Нарушение функции при повреждениях таза. В тяжелых переломах тазового кольца (двойной вертикальный перелом) или вывихах-переломах в области лонного и подвздошного сегментов таза функция нижних конечностей значительно нарушается. Больной может лежать только на спине; лежание на боку становится невозможным из-за сильных болей в области повреждения. В лучшем случае можно предложить больному согнуть ногу в суставах; он делает это очень медленно, волоча пятку по постели и поддерживая руками бедро. Переломы таза, особенно комбинированный перелом лонных костей» часто осложняются повреждением мочевого пузыря или мочеиспускательного канала. Поэтому при двойном переломе лонного сегмента таза необходимо при первом же исследовании больного исключить указанное осложнение.
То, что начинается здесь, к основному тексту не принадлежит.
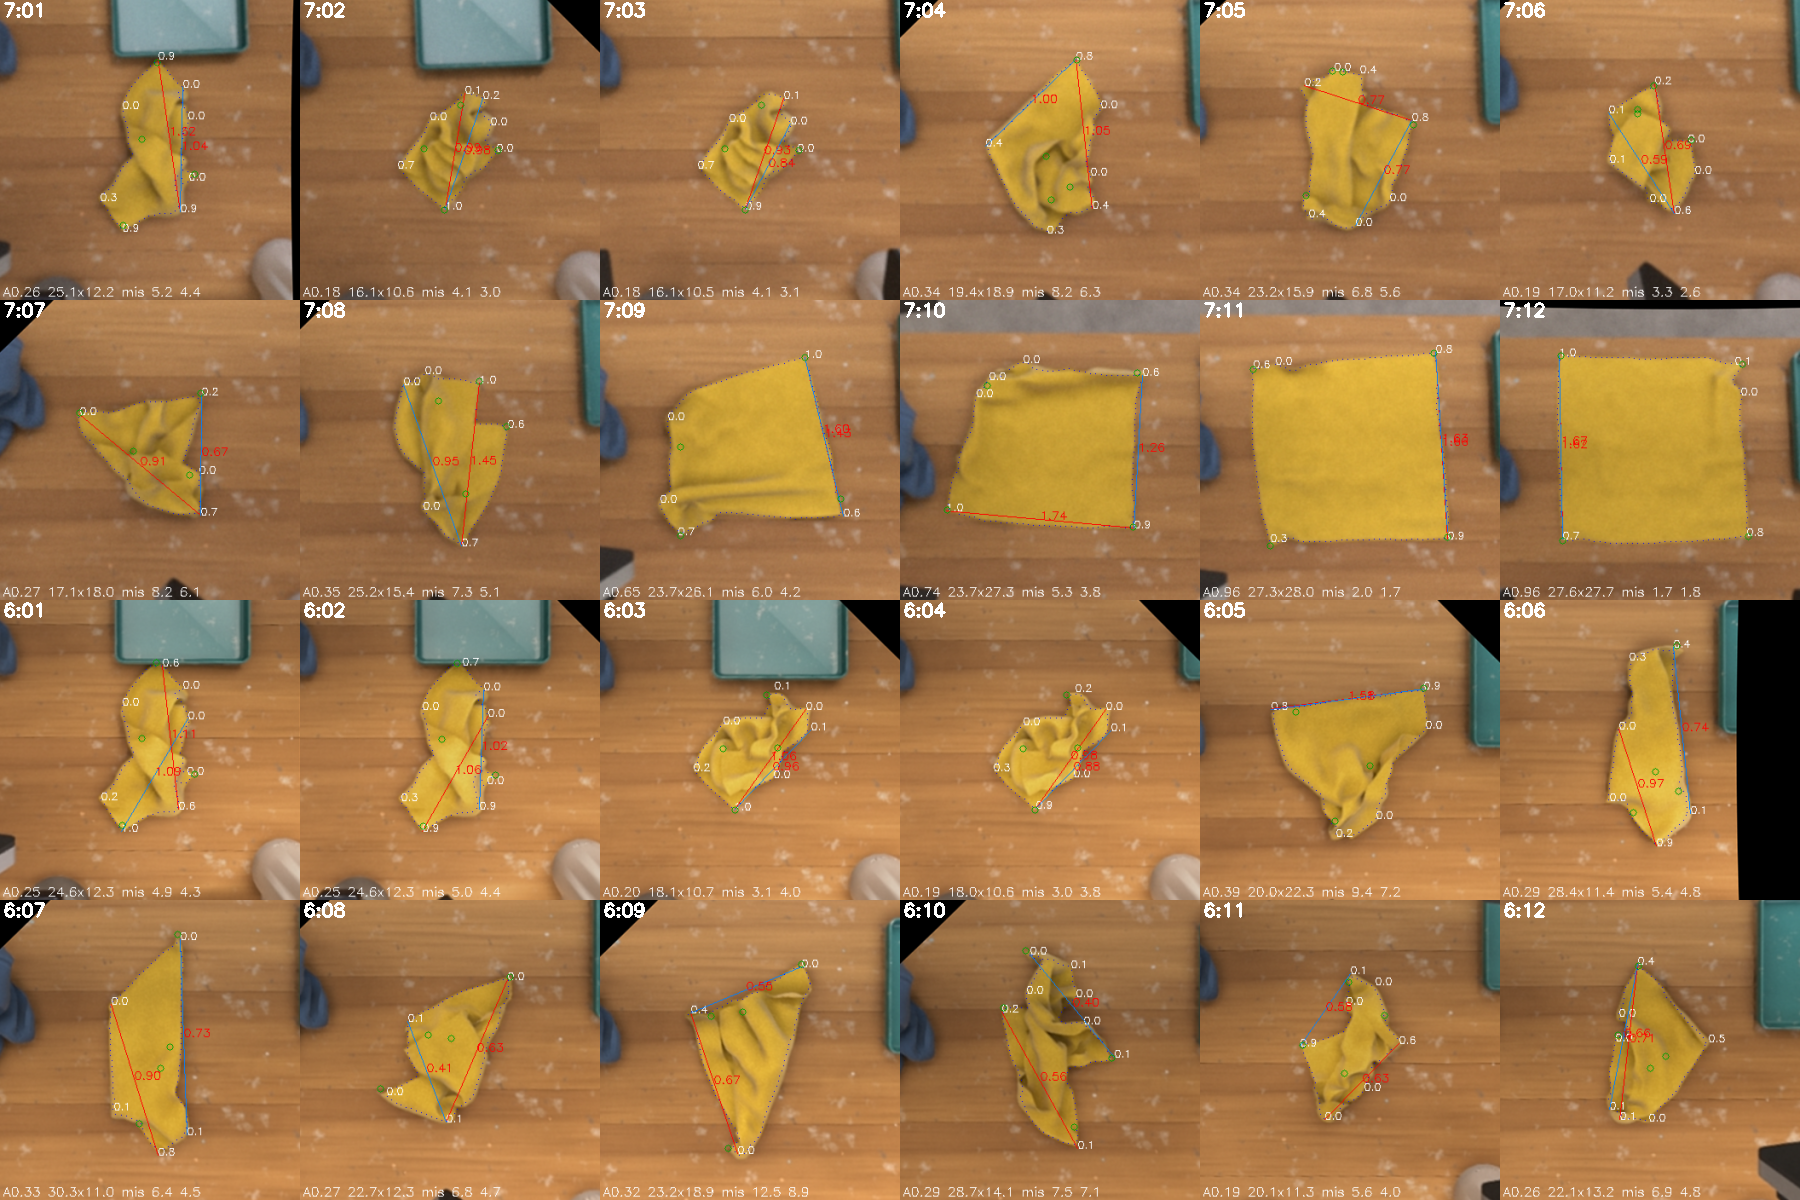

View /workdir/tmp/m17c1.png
Измерения таза в ортопедической практике применяются при комбинированных переломах таза с нарушением тазового кольца и смещением выломанной части таза. Опознавательными точками, от которых следует производить измерения, являются: спереди — мечевидный отросток и передние верхние ости подвздошных костей, сзади — остистый отросток одного из позвонков и задние верхние ости подвздошных костей (см. рис. 69).

Большое практическое значение для диагноза повреждений и заболеваний таза имеет рентгенография.